The provision of medical services in this case is the responsibility of the Western Health Board. My Department has asked the chief executive officer of the board to investigate the position and to reply directly to the Deputy. I have also asked the chief executive officer of National Treatment Purchase Fund to investigate the position.

Fergus O'Dowd

Question:

321 Mr. O'Dowd asked the Minister for Health and Children the position in regard to people who suffer from haemochromotosis, who are charged for each hospital blood test to check their ferattin and iron levels and who subsequently may need a unit of blood; when he will make a decision on the designation of this condition under the long-term illness scheme; and if he will make a statement on the matter. [6191/03]

Entitlement to health services in Ireland is primarily based on residency and means rather than income. Any person, regardless of nationality, who is accepted by the health boards as being ordinarily resident in Ireland is entitled to either full eligibility, category 1, or limited eligibility, category 2, for health services. Persons in category 1 are medical card holders and are entitled to a full range of services without charge, including general practitioner services, prescribed drugs and medicines, all in-patient public hospital services in public wards including consultants' services, all out-patient public hospital services including consultants' services, dental, ophthalmic and aural services and appliances and a maternity and infant care service. Persons in category 2, non-medical card holders, are entitled, subject to certain charges, to all in-patient public hospital services in public wards including consultants' services and out-patient public hospital services including consultants' services. The current public hospital statutory in-patient charge where patients are admitted either as day patients or as in-patients stands at €40 per day, up to a maximum of €400 in any 12 consecutive months.
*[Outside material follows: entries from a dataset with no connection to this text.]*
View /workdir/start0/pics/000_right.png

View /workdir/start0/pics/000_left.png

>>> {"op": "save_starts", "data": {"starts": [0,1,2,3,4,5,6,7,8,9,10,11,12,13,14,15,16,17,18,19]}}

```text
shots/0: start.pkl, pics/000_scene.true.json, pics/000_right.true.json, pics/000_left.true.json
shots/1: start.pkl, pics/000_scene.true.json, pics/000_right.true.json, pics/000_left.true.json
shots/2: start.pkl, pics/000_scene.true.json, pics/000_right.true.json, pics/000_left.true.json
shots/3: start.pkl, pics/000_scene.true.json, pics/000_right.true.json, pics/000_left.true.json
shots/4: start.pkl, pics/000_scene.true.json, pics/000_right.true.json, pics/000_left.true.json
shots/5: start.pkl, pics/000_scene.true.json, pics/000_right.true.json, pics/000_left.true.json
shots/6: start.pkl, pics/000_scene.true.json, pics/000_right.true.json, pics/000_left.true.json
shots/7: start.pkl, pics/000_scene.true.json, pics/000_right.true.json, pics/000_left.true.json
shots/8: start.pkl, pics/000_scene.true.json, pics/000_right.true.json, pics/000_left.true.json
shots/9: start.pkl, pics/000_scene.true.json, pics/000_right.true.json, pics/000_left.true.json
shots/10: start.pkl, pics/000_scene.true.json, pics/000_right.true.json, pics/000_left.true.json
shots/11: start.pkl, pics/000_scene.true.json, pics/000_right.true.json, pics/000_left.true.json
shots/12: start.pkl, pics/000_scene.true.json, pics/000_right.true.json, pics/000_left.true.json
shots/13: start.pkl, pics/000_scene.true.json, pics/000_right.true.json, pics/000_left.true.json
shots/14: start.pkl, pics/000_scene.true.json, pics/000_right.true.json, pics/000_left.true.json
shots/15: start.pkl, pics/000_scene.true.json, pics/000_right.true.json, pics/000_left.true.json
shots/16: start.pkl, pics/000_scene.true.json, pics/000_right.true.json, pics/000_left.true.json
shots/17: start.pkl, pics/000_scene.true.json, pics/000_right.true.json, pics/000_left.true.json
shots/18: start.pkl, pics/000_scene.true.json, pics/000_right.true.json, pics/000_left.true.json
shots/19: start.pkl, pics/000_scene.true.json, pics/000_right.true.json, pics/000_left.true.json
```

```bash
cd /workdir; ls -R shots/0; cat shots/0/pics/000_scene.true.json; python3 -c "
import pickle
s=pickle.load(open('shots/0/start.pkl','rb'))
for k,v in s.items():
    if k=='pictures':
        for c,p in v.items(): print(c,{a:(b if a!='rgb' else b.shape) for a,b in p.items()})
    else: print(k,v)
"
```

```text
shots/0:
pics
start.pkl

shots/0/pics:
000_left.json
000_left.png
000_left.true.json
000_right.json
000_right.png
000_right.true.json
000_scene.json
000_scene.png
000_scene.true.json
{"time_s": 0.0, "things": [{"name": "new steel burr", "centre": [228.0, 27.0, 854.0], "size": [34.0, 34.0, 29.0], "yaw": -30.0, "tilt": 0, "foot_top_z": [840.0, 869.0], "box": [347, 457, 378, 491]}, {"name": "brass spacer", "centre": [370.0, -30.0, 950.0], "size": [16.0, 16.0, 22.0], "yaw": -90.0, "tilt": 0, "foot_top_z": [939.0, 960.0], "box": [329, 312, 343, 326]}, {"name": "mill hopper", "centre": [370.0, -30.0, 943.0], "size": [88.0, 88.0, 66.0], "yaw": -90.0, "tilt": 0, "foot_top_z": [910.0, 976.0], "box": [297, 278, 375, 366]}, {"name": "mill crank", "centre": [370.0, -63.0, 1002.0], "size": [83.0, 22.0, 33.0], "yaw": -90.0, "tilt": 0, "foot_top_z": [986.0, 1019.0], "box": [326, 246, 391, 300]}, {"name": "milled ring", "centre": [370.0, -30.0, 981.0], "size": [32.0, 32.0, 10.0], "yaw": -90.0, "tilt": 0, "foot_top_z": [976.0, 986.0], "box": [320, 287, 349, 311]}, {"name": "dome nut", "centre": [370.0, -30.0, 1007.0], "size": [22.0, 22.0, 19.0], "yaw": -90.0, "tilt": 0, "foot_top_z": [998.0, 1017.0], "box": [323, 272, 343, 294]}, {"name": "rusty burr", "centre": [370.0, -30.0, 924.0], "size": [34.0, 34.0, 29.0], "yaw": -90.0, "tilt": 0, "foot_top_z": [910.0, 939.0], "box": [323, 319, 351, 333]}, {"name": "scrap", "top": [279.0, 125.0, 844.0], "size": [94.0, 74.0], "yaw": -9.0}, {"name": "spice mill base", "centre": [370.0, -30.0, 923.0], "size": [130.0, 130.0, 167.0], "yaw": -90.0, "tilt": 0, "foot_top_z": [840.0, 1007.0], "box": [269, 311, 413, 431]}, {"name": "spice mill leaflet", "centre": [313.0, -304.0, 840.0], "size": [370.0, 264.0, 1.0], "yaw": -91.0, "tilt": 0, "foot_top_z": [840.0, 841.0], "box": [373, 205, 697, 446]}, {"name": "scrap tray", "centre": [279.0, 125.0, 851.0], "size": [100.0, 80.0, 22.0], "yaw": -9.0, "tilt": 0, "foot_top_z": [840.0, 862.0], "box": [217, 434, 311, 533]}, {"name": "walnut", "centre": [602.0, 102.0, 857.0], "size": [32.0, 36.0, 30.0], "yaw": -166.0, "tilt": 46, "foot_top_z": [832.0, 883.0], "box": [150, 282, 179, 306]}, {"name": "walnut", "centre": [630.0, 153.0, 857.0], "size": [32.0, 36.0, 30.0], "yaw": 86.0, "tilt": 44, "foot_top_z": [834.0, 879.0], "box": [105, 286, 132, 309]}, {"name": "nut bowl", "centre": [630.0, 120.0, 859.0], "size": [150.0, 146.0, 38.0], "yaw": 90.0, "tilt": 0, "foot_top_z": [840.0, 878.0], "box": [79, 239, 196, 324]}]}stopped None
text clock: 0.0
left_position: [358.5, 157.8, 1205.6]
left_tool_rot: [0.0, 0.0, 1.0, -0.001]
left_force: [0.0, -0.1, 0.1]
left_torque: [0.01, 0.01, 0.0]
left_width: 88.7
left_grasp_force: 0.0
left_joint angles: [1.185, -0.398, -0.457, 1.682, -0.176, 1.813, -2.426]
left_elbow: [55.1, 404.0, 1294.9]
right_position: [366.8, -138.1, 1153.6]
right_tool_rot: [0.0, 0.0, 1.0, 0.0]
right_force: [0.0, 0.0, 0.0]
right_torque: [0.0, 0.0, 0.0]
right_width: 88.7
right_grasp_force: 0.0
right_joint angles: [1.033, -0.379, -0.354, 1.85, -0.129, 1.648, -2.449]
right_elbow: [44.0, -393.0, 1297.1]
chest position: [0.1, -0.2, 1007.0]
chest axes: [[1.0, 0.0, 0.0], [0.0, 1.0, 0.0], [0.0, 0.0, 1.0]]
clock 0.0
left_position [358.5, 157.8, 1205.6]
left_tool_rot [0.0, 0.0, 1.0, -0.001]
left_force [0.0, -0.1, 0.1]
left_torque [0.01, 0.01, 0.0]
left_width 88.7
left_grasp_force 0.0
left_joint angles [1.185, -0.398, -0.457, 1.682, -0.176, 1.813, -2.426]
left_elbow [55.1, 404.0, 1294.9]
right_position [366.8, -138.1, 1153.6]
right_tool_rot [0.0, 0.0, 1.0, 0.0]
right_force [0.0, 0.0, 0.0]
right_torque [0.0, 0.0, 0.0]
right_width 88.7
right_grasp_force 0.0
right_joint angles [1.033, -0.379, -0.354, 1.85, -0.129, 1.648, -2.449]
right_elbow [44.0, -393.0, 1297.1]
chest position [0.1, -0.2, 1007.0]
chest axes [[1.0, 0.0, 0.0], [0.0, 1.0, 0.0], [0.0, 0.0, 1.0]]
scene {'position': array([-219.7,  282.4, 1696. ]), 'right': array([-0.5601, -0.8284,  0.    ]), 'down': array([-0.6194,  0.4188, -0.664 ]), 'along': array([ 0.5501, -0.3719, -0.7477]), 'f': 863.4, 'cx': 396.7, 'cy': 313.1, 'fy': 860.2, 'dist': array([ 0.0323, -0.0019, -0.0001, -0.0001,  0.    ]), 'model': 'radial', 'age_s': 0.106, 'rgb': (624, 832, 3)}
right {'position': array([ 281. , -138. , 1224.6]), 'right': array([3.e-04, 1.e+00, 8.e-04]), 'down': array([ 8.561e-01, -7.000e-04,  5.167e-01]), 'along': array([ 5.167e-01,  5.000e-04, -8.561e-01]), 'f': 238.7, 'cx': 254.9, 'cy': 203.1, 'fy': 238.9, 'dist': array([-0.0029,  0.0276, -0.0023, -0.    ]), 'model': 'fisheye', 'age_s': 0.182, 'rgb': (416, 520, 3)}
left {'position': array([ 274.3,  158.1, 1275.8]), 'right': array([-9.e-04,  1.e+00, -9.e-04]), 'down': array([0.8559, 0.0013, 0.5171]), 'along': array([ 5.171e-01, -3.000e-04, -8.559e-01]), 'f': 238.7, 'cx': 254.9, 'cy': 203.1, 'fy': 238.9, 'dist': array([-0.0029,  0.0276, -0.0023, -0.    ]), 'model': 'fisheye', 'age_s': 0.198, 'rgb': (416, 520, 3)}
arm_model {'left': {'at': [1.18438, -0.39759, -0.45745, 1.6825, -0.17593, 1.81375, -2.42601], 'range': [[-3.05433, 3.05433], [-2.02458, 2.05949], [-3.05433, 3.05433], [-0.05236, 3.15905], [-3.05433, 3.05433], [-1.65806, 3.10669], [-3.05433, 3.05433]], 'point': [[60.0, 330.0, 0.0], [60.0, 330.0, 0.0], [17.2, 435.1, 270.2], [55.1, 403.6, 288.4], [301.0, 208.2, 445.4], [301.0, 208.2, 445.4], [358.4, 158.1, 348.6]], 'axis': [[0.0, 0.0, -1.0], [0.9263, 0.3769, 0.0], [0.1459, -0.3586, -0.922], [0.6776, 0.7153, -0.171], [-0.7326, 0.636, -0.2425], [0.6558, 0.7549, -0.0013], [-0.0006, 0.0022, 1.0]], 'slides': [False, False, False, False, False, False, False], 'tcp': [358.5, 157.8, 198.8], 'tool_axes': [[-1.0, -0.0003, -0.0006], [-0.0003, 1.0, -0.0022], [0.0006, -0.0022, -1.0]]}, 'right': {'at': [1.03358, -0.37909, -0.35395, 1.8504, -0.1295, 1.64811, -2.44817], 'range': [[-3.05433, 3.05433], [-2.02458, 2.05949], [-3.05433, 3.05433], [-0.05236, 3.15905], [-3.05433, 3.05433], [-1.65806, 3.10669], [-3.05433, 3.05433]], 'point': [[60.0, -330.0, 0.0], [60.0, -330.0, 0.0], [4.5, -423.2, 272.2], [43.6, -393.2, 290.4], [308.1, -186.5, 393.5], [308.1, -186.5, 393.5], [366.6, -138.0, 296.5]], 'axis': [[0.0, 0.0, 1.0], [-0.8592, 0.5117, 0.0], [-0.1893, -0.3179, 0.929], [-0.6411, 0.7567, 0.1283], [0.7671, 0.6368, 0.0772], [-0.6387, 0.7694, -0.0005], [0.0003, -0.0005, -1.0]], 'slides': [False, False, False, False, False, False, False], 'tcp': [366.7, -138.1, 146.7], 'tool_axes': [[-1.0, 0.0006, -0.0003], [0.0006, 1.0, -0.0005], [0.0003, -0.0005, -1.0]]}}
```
Attendance at accident and emergency departments is subject to a charge of €40 where the patient does not have a referral note from his or her doctor. This charge applies only to the first visit in any episode of care.

Alternatively, one can opt to be the private patient of both the consultant and the hospital. Any patient, whether a medical card holder or not, who opts for treatment in a private hospital or as a private patient in a public hospital is liable for the costs relating to such treatment. Persons suffering from any of the following conditions, who are not already medical card holders, may obtain, without charge, drugs and medicines for the treatment of that condition under the long-term illness scheme: mental handicap, mental illness for persons under 16 years only, phenylketonuria, cystic fibrosis, spina bifida, hydrocephalus, diabetes mellitus, diabetes insipidus, haemophilia, cerebral palsy, epilepsy, multiple sclerosis, muscular dystrophies, parkinsonism and acute leukaemia. There are no plans to amend the long-term illness scheme to include persons with haemochromotosis.